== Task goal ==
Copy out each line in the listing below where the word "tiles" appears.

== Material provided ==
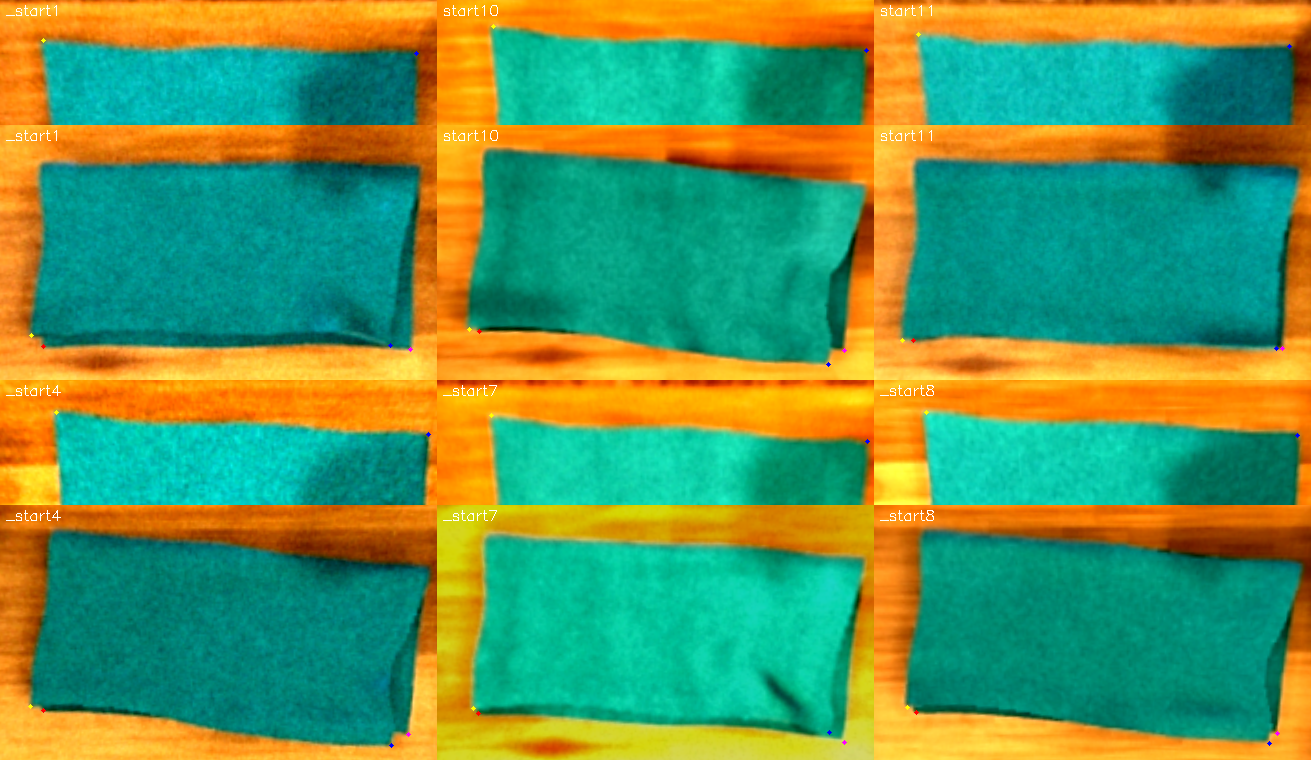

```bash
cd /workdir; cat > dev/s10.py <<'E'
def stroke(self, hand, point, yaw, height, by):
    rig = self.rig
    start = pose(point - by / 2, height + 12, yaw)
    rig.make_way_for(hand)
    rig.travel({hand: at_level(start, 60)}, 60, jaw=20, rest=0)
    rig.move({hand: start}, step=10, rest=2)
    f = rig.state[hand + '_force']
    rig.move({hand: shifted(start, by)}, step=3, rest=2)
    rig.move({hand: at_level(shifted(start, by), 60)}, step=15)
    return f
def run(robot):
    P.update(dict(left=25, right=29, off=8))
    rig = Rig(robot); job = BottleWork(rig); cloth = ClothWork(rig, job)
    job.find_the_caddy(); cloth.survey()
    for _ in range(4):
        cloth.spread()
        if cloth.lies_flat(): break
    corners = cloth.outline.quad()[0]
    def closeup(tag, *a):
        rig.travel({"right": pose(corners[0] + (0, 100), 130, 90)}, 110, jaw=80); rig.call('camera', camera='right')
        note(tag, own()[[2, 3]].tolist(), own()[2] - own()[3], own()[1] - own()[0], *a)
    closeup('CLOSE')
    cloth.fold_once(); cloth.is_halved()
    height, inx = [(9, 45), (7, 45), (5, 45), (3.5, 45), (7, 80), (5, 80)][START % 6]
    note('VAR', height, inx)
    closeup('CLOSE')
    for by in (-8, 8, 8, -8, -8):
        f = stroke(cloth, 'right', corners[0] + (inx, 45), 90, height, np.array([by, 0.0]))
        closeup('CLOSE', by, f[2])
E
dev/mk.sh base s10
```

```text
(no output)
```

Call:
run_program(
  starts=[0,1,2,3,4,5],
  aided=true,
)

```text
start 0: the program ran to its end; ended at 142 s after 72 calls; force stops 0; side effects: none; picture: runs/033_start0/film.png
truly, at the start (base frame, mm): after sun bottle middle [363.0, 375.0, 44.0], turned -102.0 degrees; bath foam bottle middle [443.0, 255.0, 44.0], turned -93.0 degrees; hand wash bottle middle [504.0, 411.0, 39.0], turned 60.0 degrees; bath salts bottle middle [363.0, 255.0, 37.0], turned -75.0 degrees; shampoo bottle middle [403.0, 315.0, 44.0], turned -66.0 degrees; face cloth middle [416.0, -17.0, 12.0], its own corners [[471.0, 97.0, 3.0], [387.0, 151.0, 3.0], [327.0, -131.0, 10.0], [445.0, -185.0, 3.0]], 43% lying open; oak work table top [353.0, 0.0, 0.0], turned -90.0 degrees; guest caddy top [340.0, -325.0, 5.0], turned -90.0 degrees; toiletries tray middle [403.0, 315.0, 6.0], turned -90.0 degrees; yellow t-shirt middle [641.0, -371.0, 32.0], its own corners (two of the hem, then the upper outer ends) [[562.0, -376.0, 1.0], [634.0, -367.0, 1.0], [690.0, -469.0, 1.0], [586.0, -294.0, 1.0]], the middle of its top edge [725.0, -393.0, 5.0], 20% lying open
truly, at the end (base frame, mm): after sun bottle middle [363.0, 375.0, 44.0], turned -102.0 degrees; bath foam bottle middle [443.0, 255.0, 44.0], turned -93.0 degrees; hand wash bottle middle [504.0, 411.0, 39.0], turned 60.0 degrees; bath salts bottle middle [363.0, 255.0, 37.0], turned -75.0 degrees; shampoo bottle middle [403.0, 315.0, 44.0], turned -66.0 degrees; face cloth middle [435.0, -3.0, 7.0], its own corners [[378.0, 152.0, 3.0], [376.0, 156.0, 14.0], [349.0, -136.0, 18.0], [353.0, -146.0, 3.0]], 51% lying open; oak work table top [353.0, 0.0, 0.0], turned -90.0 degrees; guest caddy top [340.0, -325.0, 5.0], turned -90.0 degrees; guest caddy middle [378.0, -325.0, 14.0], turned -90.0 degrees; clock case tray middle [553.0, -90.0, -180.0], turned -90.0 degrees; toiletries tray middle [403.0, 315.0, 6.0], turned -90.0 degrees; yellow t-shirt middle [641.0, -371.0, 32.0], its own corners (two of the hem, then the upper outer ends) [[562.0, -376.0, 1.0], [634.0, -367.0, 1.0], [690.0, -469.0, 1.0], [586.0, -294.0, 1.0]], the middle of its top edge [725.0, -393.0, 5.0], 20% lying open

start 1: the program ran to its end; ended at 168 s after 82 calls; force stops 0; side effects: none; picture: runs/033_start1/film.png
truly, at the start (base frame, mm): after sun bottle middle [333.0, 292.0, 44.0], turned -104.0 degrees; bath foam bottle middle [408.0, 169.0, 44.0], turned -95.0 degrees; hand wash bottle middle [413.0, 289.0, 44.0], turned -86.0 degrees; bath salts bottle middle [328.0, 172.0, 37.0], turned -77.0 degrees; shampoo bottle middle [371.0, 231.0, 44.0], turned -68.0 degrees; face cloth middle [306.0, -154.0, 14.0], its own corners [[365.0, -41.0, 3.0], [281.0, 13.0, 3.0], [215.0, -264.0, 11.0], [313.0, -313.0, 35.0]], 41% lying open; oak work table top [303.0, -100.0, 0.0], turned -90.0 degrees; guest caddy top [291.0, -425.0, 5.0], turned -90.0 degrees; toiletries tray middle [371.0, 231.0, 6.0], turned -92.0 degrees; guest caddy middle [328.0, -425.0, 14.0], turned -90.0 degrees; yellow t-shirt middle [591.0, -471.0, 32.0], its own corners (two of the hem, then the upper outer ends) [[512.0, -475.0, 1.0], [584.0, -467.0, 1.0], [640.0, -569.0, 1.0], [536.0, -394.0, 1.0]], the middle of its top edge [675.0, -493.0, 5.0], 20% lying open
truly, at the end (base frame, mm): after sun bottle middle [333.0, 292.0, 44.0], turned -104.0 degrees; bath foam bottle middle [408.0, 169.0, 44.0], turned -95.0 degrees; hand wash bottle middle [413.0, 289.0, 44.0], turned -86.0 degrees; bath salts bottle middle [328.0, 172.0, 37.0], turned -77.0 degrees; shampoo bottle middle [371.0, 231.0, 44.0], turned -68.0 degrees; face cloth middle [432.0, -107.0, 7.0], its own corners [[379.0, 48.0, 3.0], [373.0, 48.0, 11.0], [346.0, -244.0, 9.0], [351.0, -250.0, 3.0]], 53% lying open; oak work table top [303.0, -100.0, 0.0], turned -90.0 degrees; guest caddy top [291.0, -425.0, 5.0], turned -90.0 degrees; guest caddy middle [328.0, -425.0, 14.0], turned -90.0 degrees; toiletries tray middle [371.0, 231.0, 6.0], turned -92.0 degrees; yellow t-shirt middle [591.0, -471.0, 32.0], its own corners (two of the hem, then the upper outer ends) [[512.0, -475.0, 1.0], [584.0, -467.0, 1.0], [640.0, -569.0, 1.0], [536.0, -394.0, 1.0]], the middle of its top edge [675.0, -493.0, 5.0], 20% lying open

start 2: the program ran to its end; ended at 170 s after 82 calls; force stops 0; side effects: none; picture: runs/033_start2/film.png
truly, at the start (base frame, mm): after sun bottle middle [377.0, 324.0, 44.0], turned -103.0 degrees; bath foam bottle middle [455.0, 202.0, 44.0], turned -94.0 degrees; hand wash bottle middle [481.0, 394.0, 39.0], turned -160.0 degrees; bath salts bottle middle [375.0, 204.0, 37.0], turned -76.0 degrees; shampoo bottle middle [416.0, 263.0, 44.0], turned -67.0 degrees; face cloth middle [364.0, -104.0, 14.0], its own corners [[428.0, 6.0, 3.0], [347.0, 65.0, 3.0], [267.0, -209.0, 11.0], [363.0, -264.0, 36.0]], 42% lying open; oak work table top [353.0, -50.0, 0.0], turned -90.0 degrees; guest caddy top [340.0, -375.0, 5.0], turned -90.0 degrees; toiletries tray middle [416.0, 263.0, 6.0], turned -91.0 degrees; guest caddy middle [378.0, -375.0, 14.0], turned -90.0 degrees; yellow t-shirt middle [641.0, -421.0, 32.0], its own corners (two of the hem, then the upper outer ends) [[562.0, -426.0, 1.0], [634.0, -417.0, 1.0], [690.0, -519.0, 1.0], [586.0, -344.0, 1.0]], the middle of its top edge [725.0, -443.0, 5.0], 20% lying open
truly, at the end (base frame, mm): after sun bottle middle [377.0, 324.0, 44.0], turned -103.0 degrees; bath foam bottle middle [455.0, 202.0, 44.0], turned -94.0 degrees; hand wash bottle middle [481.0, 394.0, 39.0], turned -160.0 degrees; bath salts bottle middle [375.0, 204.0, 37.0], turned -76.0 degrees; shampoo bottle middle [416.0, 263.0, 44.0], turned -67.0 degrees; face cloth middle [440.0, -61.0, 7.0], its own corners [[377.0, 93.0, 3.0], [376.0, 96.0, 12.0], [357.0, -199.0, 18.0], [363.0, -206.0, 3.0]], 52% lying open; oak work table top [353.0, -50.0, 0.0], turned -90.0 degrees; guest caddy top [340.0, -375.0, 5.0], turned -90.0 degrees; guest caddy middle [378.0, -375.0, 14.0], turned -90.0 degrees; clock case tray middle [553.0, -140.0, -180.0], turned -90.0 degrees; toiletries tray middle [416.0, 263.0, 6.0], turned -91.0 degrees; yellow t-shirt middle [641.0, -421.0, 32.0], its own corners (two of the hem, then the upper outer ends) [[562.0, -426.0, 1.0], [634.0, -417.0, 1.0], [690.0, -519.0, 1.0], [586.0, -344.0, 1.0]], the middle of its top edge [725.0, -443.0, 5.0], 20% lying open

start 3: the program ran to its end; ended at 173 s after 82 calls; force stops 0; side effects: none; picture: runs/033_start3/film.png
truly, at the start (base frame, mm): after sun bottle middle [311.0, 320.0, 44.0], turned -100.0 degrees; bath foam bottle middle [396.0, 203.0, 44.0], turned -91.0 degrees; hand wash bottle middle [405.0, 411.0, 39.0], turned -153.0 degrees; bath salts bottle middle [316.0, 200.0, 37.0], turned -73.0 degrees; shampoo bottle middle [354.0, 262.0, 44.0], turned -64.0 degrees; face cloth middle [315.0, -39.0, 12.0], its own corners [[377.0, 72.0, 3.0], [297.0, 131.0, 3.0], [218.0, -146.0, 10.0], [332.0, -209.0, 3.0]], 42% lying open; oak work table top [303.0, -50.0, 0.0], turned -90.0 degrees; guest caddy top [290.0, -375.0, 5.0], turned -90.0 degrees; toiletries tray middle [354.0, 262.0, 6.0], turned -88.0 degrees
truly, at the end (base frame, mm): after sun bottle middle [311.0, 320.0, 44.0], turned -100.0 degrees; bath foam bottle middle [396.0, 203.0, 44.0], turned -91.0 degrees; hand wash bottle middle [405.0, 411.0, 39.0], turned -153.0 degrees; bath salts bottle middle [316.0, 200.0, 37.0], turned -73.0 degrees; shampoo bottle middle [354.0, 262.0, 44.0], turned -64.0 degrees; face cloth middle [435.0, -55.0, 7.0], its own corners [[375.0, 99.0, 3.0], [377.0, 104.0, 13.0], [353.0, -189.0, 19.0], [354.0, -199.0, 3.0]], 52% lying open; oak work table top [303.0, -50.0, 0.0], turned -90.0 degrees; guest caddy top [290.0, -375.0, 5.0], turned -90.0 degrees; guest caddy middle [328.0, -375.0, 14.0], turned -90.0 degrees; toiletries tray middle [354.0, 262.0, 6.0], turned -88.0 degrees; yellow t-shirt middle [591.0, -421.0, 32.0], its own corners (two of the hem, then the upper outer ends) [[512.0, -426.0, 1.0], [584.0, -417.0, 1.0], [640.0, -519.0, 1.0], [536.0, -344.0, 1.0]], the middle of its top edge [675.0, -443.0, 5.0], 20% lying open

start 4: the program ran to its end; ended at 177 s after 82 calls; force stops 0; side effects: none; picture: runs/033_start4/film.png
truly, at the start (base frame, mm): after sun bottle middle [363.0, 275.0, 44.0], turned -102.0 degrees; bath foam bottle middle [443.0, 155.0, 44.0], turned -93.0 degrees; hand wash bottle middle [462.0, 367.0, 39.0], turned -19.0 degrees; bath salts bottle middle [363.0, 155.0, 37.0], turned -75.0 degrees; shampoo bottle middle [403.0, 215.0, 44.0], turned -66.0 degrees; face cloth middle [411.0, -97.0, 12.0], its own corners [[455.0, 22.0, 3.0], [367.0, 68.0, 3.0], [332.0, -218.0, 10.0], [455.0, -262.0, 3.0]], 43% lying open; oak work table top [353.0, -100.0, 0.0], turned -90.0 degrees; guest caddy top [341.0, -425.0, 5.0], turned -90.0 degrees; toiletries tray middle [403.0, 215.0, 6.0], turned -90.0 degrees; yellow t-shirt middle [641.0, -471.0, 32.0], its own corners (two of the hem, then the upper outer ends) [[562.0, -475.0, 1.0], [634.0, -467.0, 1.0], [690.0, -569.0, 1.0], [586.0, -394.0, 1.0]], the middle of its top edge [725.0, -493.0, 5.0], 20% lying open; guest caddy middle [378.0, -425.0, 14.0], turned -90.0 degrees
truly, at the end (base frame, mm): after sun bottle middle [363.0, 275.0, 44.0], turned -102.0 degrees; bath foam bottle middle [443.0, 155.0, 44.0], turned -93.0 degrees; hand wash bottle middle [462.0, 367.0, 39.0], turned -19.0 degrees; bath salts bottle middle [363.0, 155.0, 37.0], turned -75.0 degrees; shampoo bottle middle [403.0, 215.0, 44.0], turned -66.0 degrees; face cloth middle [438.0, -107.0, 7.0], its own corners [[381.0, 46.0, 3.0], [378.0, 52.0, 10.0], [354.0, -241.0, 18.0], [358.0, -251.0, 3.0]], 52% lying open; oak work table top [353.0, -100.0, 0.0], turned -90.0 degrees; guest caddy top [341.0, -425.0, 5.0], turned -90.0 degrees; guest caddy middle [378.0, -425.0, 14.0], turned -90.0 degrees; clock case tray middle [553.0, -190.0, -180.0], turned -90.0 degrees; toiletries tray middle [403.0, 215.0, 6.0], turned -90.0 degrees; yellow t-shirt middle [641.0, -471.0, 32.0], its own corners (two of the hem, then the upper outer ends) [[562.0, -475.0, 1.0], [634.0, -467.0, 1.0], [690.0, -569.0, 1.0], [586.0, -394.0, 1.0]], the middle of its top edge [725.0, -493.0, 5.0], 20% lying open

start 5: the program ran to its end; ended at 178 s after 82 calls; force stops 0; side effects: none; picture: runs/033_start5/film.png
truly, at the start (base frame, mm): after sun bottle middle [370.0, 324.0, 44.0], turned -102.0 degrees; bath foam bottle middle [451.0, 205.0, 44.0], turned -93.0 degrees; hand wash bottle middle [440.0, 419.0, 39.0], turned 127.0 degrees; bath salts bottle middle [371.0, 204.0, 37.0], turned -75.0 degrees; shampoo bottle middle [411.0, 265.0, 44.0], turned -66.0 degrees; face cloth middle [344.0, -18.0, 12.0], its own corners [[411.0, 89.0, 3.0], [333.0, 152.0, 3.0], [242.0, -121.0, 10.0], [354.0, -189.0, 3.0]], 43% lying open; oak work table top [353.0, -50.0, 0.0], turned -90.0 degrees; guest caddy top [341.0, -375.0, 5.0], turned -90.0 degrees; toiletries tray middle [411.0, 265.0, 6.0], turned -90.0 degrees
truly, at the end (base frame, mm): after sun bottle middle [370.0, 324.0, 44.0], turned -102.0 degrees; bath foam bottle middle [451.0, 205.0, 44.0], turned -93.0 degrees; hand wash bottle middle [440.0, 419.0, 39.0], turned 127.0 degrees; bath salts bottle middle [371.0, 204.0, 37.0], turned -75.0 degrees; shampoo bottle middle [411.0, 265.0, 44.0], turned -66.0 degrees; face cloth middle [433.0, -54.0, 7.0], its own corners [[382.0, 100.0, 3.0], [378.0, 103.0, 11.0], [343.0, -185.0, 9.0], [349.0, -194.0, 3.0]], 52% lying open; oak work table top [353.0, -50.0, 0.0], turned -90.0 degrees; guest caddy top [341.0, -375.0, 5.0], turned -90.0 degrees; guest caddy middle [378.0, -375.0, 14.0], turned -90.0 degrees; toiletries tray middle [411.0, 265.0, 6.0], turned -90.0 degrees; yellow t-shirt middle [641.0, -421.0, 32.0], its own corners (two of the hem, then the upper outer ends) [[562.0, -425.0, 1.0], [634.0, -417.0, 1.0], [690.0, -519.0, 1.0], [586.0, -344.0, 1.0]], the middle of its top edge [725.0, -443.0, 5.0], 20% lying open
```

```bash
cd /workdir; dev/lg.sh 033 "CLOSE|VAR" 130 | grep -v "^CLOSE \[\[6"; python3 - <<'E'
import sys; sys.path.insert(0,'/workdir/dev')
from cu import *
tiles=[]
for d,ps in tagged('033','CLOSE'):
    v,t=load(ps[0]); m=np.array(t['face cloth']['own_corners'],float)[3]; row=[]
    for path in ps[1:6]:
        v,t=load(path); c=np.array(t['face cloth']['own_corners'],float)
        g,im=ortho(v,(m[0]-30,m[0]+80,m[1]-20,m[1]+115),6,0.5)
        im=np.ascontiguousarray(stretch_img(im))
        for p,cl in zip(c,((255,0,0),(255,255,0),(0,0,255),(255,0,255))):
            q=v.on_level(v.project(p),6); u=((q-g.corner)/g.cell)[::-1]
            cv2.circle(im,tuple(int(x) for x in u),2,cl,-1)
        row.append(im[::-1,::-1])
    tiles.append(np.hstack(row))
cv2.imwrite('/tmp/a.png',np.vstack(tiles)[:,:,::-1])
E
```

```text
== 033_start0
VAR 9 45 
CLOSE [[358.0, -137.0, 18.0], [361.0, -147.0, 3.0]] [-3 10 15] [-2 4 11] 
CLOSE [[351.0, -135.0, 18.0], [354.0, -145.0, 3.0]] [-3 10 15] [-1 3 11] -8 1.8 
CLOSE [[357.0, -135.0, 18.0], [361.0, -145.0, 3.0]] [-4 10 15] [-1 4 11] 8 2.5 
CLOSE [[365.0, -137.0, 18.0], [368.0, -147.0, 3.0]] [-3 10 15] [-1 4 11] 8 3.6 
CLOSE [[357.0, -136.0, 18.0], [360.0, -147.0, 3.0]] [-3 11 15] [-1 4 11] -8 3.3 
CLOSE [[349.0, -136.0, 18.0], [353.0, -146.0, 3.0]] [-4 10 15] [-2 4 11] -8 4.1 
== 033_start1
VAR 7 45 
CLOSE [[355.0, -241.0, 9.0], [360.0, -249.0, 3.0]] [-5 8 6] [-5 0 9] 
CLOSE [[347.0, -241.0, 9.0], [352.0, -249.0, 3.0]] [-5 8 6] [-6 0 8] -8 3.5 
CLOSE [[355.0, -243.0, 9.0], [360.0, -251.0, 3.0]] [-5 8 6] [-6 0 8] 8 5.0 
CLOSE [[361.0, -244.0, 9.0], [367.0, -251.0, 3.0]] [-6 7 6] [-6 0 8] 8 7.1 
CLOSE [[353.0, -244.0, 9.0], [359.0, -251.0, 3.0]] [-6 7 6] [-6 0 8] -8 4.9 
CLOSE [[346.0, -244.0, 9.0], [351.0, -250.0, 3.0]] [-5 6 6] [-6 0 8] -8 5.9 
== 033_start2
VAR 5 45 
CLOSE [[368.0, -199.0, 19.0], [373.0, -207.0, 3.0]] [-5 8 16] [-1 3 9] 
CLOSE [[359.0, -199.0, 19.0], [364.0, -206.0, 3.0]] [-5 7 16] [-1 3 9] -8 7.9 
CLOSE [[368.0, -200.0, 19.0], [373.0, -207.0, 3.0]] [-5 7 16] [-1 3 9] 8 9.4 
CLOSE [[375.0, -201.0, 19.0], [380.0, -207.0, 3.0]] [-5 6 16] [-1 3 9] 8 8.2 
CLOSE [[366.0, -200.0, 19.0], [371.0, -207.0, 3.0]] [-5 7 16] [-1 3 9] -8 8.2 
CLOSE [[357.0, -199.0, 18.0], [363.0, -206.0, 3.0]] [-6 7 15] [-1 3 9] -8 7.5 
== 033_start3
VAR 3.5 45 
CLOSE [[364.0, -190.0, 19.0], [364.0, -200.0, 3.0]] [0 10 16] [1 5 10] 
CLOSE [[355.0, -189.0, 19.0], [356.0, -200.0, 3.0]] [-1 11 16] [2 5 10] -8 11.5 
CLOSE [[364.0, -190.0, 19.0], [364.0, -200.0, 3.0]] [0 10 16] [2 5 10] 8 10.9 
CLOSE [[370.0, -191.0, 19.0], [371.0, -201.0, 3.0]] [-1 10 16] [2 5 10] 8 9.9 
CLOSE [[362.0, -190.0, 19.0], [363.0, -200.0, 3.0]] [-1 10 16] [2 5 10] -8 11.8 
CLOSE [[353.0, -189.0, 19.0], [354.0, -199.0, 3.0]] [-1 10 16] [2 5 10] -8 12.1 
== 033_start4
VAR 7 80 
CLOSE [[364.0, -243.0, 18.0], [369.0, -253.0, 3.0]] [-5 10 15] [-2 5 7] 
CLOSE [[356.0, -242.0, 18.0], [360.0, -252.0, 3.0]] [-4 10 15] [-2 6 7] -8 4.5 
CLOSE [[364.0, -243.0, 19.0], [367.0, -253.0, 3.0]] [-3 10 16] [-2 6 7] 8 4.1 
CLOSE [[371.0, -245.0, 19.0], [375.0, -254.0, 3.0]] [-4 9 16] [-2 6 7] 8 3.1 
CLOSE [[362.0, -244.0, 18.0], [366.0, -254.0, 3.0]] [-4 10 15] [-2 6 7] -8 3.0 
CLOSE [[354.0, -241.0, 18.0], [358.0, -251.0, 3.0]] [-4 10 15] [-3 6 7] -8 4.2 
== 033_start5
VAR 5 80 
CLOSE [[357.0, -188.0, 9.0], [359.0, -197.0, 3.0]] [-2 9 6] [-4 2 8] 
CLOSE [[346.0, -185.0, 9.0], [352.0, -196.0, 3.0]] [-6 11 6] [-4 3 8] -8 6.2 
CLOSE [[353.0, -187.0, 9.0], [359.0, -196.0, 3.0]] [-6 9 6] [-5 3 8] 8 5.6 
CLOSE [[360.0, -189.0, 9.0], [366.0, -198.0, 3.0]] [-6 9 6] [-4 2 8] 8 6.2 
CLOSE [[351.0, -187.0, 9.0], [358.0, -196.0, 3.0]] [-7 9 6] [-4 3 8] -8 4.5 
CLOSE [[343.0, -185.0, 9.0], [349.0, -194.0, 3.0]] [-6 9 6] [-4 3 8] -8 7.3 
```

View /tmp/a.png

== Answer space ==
tiles=[]
    tiles.append(np.hstack(row))
cv2.imwrite('/tmp/a.png',np.vstack(tiles)[:,:,::-1])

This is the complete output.